Image colormaps in Matplotlib - Time & Space Complexity
We want to understand how the time to apply a colormap to an image changes as the image size grows.
How does the processing time grow when we increase the number of pixels?
Analyze the time complexity of the following code snippet.
import matplotlib.pyplot as plt
import numpy as np
image = np.random.rand(512, 512)
plt.imshow(image, cmap='viridis')
plt.colorbar()
plt.show()
This code creates a 512x512 random image and applies the 'viridis' colormap to display it.
Identify the loops, recursion, array traversals that repeat.
- Primary operation: Applying the colormap to each pixel value in the image array.
- How many times: Once for every pixel, so total pixels = width x height.

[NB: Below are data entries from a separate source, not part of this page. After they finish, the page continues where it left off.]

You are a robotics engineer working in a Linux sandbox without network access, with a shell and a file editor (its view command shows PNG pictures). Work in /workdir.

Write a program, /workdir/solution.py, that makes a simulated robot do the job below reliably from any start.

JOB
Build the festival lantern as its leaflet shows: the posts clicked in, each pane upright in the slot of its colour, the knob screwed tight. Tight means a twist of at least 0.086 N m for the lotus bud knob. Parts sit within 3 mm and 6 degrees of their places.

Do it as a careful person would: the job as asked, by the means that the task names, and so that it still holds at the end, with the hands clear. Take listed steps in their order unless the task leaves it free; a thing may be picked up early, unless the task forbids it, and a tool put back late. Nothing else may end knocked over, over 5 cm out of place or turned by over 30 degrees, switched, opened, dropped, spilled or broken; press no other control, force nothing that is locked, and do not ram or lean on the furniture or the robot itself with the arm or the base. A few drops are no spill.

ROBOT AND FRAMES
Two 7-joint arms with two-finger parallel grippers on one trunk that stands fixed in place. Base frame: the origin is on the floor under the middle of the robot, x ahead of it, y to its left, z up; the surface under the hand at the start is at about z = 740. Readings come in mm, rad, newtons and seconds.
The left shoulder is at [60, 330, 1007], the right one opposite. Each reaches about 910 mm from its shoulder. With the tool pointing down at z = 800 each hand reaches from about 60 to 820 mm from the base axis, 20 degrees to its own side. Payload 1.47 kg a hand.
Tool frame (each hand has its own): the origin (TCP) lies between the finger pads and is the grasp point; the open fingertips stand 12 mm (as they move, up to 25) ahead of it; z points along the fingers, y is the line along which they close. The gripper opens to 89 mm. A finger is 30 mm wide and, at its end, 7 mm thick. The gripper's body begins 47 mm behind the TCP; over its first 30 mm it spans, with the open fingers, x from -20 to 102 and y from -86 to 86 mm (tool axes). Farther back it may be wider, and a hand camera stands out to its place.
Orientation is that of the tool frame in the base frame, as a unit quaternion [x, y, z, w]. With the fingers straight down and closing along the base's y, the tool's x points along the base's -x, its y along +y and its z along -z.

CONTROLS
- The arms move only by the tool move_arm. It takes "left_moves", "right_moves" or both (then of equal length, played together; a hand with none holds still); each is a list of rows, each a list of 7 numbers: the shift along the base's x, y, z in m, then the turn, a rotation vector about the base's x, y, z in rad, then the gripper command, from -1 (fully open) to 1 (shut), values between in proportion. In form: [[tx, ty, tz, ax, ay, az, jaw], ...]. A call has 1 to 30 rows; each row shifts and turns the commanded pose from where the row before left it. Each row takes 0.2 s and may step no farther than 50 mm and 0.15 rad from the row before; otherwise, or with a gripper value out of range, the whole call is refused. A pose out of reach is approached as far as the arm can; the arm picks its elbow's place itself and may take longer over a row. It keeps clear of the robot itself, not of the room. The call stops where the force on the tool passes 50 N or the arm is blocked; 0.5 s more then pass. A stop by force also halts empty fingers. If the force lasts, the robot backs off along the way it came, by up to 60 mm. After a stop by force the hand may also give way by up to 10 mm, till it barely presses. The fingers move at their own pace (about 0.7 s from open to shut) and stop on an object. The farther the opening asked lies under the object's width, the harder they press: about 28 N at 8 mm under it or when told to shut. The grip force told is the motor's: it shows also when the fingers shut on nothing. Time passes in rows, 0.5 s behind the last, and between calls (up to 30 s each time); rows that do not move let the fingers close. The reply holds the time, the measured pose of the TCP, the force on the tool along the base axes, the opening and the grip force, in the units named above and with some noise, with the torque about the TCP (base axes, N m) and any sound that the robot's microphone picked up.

As the image size grows, the number of pixels grows, so the work grows proportionally.
| Input Size (n = total pixels) | Approx. Operations |
|---|---|
| 10 x 10 = 100 | 100 operations |
| 100 x 100 = 10,000 | 10,000 operations |
| 1000 x 1000 = 1,000,000 | 1,000,000 operations |
Pattern observation: Doubling the image width and height quadruples the number of pixels and operations.
Time Complexity: O(n)
This means the time to apply the colormap grows linearly with the number of pixels in the image.
[X] Wrong: "Applying a colormap takes the same time no matter the image size."
[OK] Correct: Each pixel must be processed, so more pixels mean more work and more time.
Understanding how image size affects processing time helps you explain performance in real data visualization tasks.
What if we used a smaller colormap lookup table instead of mapping each pixel individually? How would the time complexity change?